The lobby was dark with a fluorescent light sputtering and crackling in the corner. The desk in the lobby was just big enough for one human to get behind, and one was there, a woman reading Collier’s magazine and puffing on a cigarette. She was thin as a rolled-up weekday paper, and her hair was brown wire tied up in a bun.

“Can I do you for?” she said, lifting her eyes but not her head.

“Guy named Ressner registered?”

She gave me a little more attention.

“You a friend?”

“I’m more than a friend,” I said and pulled out my wallet to flash the Dick Tracy badge I’d bought from my nephew Dave. She caught the glint but didn’t ask to see it.

“Got no Ressner registered,” she said. “What’s he look like?”

“Don’t know,” I said. “He would have come here within the last week or so. Can you go through the names? Maybe something will ring a bell.”

She lifted her bony elbow from the desk, rolled up the sleeve of her brown sweater, and put her cigarette in a tin tray. Then she pulled the gray register with a red ribbon in it and started on the names.

“Griffith, Warren, LaSconda, Benetiz, Skrinski, Grayson, Beel-”

“Grayson,” I stopped her. “First name?”

“Talbott,” she said. “Talbott Grayson. Hell of a name, but we get a lot of guys want to be actors and make up all kinds of crazy-ass names. Know what I mean?”

I knew this time. He had taken the names of the two men he planned to kill.

“Is he in now?” I said, putting on the friendly grin meant to calm people, but which usually had the opposite effect.

“Don’t know,” she said. “Don’t even remember what he looks like. So many come through. He’s in three D. You going up?”

“I’m going up,” I said. “You want to give me a passkey?”

“I don’t know,” she said, cautiously hiking up her sweater to reveal knobby elbows.

“Suit yourself,” I shrugged. “I can kick the door down. Or you can come with me. It might get a little pushy, so if you come, just stand back.”

“I’ll stay here. Got to watch the desk,” she decided, handing me the key. “Bring it right back, and if you got to take him out, take him real quiet.”

“Real quiet,” I said.

I found the stairway, a dark, narrow gangway, and hurried up. My head was beating and I reached up to touch my bandage, fearing that it was coming off. I owed Ressner something.

Three D was at the end of a hall that smelled stale and a little wet.

I knocked, prepared to imitate the woman at the desk, the mailman, or General Wainwright. It would come to me when Ressner answered. I gripped the.38 in my pocket and knocked again. No answer. The key fit perfectly and turned easily.

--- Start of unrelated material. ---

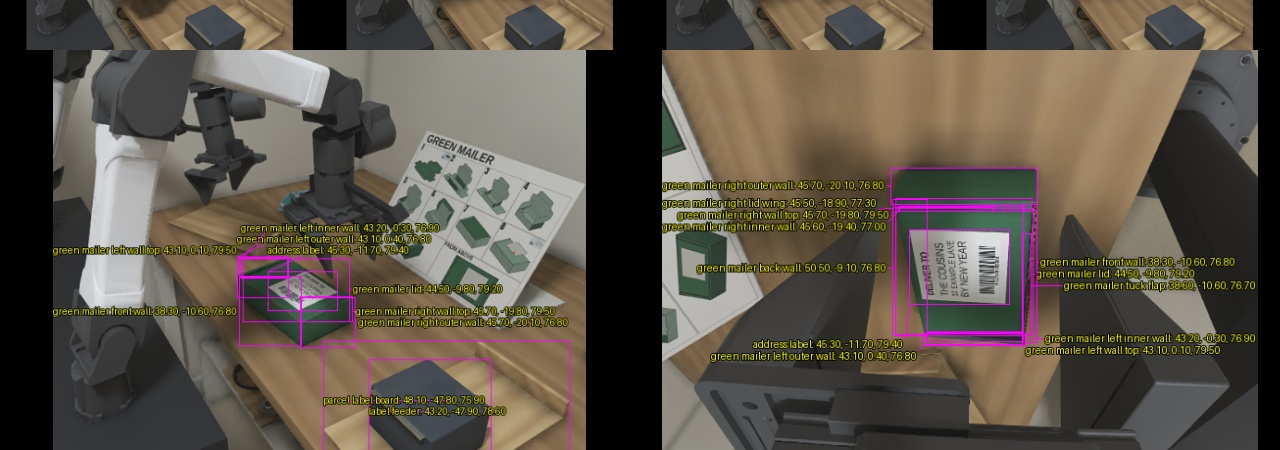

“Mr. Talbott?” I squeaked, trying to do Butterfly McQueen in Gone with the Wind. No answer. I pulled the gun out, ready to give Ressner an airing, but it was clear that he wasn’t there. There really wasn’t anyplace to hide. There was one small room and a clearly visible little bathroom. It was typical prewar furnished with a bed in the corner that could look a little like a couch if the thick flower spread was put on just right, which it wasn’t, a chair with a wild spring ready to goose the guest, a small table, a battered dresser, and a painting on the wall of an Oriental woman dancing with a fan in front of her nose.

The place looked empty. Drawers were open, tin wastebasket on its side. I moved to the little table, where I could see a piece of paper with some writing on it. My guess, as I took the few steps to the table, was that I’d wind up warning the woman at the desk and then come back up here to wait out the day and night in the hope that Ressner would show again, though it didn’t look likely. Then I read the note:

TOO LATE, PETERS. TRY AGAIN. I’M JUST A LITTLE AHEAD OF YOU.

I put my gun in my pocket, folded the note, put it in another pocket, and went through the wastebasket. Nothing there.

I left the room and went back down the stairs.

“Not there?” hoarse-whispered the wiry woman, pointing up with her cigarette.

“No,” I said, throwing her the key and hurrying across the lobby.

“What do I do if he comes back?” she continued to whisper.

“He’s not coming back,” I said.

I breathed deeply when I got outside, looked up at the spring sun, and felt great. I was on my way beyond Fresno.